Todo se naturaliza: en España parece tan natural que los herederos de la República convivan con un rey como que una mayoría de progresistas de izquierdas se resistan a aceptar la autonomía de naciones sometidas a la corona. Por eso, con el tiempo, veremos con naturalidad que nos gobierne un matrimonio electo por su familia, o que se instituya el matrimonio gay.
Pero todavía disiento con mi desairado amigo Ignacio Liprandi, y junto a mi conciudadano Bergoglio rechazo semejante institución.
Vi que en Estados Unidos hay rabinos gays, que en sinagogas gays casan parejas gays y me impresiona imaginar una escena sexual entre dos muchachos simétricamente circuncisos. Nunca entendí la opción gay.
Para mi estrecho (straight) entendimiento, un gay es un bisexual obsesionado por la única alternativa que se atrevió a probar, o a profundizar: el gay vendría a ser una suerte de extremista ortodoxo. Y que sea homosexual no justifica condenarlo a comparecer ante el Estado para legitimar una unión que, sin duda, ha de haberse consumado previamente.
Y como siempre, según se dice y bien lo sabe en carne propia la gente gay, una cosa trae la otra, así que apuesto a que no bien se legisle el casamiento gay, los activistas gays comenzarán a reclamar su ley del divorcio gay.
El matrimonio gay, sea civil, religioso, supersticioso o blasfemo, es una institución que confluye con la del divorcio, promulgada en tiempos de Alfonsín. Ambos dispositivos propenden a una transferencia de ingresos entre generaciones.
El divorcio es primariamente una institución destinada a facilitar el matrimonio a personas que ya han demostrado que no sirven para eso.
Pero secundariamente, y con un grado de importancia mayor en una sociedad que ha pautado que las mujeres envejecen mientras los hombres maduran, el divorcio hetero es una facilitación del relevo de vientres en la pareja humana. Por eso las divorciadas suelen reincidir con hombres de su generación, con sus propios amantes o con sus primeros novios; en tanto los divorciados tienden a buscar mujeres de una o dos generaciones siguientes a la de su ex cónyuge. Este fenómeno se acentuará en el matrimonio homosexual.
Ocurre que desde Platón a Foucault, la filosofía occidental funciona como una precisa máquina publicitaria de lo que el francés llamó el amor del muchacho.
El muchacho, que puede ser el jovencito enamorado en busca del padre que le falló, o el taxi-boy que te hacer ver las estrellas de felicidad pero después te roba el Rolex, hoy no significa nada para la AFIP, la ANSES o las cuentas públicas.
Pero a partir de la institucionalización del matrimonio gay, no habrá muchacho que se dé por satisfecho con una imagen paterna y una mísera extensión de la tarjeta Visa y todos empezarán a histeriquear reclamando la formalización de la pareja como esa prueba de tu amor que exigían las vírgenes del pasado.
Soy parte interesada. Como tantos viejos Sócrates que buscan sus Alcibíades, pertenezco a la clase pasiva. Favorecido en el sorteo de un premio nacional de literatura, recibo una pensión del Estado que la inflación devora mes a mes.

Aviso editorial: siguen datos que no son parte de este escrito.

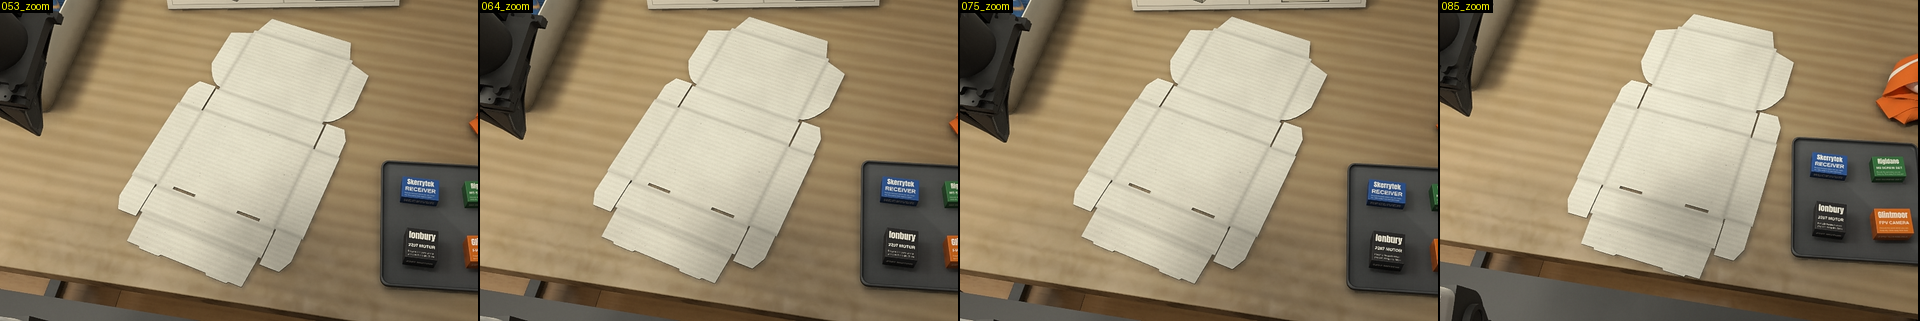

Si los muchachos gays logran su cometido, esas jubilaciones que los finados dejen de percibir seguirán drenando al fisco como pensiones que disfrutarán de por vida los ahora jóvenes y briosos viuditos.
Resultados: más déficit fiscal, más inflación, menos bienestar para nuestros mayores y, como si hubiera pocas, más escenas de celos y reproches entre nuestros amigos trolos.